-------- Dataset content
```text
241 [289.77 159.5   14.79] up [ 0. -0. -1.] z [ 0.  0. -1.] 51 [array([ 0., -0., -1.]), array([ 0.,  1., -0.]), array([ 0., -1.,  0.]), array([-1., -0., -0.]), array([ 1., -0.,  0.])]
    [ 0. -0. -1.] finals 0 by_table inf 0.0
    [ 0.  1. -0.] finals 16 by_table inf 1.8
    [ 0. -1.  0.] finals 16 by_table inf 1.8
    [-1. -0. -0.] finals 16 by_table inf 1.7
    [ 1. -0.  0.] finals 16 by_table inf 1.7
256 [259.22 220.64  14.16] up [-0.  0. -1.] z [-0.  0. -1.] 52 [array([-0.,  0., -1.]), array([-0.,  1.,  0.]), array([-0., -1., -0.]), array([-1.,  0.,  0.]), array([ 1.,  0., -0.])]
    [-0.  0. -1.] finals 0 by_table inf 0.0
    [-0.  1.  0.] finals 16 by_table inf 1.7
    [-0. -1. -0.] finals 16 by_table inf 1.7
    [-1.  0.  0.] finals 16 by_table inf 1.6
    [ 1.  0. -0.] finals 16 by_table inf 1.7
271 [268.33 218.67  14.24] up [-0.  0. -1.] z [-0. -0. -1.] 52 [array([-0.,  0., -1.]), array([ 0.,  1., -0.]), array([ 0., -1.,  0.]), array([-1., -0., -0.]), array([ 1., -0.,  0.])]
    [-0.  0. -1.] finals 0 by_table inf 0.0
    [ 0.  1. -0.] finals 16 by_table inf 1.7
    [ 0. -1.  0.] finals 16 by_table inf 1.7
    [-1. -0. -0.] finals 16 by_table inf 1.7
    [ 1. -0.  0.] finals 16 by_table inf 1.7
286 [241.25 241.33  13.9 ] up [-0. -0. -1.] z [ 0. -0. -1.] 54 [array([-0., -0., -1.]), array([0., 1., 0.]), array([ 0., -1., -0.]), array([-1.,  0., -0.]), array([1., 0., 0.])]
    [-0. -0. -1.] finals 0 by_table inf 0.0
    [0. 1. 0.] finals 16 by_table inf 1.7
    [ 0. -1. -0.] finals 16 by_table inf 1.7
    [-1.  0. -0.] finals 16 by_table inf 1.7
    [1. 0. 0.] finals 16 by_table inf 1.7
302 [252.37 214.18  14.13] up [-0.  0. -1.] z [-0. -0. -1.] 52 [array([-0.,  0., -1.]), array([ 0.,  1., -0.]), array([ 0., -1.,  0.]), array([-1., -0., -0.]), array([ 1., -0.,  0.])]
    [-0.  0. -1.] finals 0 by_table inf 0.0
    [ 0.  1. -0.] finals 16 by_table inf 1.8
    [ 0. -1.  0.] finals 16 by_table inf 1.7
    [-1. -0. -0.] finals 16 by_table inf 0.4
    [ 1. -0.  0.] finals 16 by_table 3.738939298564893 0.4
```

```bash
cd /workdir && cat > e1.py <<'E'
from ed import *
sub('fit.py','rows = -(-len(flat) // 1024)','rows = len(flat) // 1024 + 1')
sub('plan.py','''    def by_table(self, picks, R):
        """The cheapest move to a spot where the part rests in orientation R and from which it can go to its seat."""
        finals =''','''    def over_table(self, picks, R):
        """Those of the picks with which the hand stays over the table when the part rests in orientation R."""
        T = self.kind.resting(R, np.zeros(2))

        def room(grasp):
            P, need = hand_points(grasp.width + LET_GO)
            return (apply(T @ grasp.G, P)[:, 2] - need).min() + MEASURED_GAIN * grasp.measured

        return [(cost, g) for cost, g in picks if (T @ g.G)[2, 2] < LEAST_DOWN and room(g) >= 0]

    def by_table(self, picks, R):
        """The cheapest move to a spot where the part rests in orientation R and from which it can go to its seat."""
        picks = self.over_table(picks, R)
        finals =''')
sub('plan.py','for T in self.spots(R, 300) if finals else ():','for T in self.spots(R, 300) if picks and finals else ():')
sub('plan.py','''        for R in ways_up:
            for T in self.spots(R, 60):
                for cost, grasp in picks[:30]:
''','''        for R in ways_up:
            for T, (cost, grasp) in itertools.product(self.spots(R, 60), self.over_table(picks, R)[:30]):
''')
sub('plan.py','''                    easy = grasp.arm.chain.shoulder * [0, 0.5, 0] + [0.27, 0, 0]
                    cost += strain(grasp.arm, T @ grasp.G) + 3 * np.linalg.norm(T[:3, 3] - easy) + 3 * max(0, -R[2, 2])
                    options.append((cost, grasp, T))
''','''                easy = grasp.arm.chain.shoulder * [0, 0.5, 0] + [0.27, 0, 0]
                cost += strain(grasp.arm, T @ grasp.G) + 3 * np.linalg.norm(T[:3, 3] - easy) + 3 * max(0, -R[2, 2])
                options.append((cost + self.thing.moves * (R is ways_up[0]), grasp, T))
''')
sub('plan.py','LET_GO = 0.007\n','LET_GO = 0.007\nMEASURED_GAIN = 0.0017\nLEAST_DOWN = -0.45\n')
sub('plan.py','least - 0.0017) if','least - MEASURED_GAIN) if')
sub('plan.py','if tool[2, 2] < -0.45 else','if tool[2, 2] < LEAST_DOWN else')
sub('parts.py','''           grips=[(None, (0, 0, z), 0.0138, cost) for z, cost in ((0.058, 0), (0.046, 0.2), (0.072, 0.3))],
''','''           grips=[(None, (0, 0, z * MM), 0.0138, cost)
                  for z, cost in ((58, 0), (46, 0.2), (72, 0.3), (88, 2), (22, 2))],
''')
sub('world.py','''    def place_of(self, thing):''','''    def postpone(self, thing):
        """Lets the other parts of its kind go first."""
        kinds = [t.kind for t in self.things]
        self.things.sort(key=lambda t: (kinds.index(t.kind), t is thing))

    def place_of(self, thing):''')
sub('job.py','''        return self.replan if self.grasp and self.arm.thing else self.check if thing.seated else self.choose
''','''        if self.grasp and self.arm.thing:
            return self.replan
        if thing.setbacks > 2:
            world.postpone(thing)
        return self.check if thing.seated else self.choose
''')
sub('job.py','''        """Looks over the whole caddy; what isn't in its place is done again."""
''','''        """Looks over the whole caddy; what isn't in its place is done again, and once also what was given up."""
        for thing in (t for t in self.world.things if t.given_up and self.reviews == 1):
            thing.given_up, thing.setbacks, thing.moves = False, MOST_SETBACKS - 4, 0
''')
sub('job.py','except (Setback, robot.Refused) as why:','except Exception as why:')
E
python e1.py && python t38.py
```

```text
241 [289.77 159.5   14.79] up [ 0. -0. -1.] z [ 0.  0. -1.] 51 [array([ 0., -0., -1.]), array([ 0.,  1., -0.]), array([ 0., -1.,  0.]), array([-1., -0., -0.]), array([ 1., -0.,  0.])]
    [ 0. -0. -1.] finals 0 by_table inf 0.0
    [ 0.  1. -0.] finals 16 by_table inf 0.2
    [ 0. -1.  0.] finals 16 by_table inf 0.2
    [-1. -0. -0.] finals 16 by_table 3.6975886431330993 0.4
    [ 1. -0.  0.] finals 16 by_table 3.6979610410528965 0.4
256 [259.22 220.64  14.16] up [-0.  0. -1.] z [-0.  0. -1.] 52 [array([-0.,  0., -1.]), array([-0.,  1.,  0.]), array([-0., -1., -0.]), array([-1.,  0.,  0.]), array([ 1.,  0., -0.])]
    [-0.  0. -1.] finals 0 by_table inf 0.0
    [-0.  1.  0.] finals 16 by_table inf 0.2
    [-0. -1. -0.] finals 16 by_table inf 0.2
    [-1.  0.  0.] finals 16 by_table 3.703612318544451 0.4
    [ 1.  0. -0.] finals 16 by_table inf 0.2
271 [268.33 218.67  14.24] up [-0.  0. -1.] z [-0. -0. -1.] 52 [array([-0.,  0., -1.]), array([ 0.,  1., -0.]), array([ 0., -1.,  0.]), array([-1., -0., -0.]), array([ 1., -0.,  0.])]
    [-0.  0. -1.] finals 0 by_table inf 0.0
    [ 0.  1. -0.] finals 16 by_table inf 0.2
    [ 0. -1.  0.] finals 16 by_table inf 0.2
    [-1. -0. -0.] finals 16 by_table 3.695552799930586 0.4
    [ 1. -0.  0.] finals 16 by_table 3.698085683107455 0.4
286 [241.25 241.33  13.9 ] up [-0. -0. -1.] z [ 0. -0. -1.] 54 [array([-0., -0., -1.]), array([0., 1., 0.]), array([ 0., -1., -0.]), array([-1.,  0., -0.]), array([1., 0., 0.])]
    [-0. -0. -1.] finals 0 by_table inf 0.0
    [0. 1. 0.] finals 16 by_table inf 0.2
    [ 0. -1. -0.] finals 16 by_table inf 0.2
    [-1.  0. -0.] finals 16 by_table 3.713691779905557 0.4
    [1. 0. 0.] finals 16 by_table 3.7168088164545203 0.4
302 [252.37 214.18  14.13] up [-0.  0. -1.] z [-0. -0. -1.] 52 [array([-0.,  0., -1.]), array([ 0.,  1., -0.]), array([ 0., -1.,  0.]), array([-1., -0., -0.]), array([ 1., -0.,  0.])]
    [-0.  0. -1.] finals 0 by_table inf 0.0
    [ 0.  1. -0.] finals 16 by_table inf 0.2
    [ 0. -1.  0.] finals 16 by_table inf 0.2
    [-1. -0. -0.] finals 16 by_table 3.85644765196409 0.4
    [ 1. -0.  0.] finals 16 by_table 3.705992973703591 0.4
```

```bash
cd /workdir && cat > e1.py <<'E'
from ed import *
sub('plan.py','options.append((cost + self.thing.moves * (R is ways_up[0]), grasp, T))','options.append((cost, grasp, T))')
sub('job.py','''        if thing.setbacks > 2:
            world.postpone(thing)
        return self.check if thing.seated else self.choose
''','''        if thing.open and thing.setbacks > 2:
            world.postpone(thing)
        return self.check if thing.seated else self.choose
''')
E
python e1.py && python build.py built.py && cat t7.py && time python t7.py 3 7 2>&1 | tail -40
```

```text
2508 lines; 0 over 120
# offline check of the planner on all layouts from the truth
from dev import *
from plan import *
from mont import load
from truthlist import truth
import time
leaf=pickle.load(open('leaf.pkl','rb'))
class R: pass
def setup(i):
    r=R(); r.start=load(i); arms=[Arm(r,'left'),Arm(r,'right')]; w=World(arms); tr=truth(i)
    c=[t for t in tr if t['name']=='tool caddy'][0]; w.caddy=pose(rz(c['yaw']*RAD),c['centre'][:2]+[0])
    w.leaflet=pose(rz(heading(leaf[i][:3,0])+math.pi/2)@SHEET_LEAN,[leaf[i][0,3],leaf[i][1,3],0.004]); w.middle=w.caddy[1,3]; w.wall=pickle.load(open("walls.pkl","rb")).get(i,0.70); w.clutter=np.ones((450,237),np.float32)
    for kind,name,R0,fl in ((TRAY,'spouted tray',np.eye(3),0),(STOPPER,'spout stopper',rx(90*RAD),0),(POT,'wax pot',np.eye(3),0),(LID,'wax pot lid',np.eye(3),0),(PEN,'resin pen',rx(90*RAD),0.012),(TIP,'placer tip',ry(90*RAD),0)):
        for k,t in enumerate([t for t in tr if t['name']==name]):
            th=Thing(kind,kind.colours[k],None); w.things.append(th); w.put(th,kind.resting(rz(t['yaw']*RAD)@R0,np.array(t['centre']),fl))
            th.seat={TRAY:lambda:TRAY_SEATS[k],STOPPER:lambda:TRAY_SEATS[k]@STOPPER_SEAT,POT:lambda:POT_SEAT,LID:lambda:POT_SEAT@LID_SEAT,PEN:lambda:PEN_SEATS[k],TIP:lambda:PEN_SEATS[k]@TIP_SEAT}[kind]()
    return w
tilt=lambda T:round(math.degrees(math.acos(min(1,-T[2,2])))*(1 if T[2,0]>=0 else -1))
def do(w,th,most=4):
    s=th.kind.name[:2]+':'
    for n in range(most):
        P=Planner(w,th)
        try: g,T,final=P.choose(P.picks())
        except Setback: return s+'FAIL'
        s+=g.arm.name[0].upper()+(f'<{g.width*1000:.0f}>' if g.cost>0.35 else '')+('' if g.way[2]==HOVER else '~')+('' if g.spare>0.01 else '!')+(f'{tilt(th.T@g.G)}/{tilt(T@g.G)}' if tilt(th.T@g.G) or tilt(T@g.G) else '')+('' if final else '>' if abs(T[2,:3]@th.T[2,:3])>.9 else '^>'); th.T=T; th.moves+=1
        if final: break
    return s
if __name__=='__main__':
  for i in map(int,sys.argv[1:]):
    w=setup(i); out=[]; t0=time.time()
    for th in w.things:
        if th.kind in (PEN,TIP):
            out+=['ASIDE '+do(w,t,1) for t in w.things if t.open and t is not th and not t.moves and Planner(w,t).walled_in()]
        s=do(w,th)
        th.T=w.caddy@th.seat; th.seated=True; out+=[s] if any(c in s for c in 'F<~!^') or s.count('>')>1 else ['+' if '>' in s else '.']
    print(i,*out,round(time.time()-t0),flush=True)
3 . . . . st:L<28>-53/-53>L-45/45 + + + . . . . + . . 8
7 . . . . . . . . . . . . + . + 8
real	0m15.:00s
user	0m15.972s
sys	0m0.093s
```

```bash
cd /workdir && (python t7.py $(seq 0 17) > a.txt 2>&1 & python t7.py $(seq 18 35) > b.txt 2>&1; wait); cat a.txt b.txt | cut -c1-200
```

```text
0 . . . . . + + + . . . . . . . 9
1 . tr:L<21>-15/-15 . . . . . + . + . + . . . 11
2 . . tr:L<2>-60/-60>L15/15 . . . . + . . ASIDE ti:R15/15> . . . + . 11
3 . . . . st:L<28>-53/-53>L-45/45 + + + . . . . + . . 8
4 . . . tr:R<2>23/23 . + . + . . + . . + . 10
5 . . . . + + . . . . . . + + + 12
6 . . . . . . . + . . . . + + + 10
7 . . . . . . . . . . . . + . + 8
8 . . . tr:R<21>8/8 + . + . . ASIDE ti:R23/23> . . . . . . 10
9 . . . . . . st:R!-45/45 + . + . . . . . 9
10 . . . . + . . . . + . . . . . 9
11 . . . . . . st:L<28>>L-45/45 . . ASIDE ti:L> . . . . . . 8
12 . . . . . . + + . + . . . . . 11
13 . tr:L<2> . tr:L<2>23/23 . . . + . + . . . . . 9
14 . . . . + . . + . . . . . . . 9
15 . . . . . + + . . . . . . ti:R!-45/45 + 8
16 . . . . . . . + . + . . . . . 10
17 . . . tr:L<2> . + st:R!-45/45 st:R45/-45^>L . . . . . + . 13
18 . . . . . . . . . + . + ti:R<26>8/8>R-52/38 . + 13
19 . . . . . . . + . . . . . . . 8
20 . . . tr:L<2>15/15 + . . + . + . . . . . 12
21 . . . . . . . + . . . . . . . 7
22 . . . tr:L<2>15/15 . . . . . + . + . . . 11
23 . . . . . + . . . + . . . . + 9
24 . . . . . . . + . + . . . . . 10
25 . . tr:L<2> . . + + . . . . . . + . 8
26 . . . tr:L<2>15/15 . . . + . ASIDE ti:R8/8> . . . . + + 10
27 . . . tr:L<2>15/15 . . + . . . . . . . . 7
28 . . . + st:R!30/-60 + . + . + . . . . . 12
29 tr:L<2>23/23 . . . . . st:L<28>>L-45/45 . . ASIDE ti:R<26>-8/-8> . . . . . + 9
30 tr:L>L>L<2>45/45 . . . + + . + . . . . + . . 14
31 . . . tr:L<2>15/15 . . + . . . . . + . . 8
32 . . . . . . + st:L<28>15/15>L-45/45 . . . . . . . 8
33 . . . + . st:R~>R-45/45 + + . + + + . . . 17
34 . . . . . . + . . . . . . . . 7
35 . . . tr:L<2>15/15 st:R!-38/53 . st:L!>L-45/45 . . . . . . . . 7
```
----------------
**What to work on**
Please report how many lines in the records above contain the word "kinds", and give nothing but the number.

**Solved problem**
2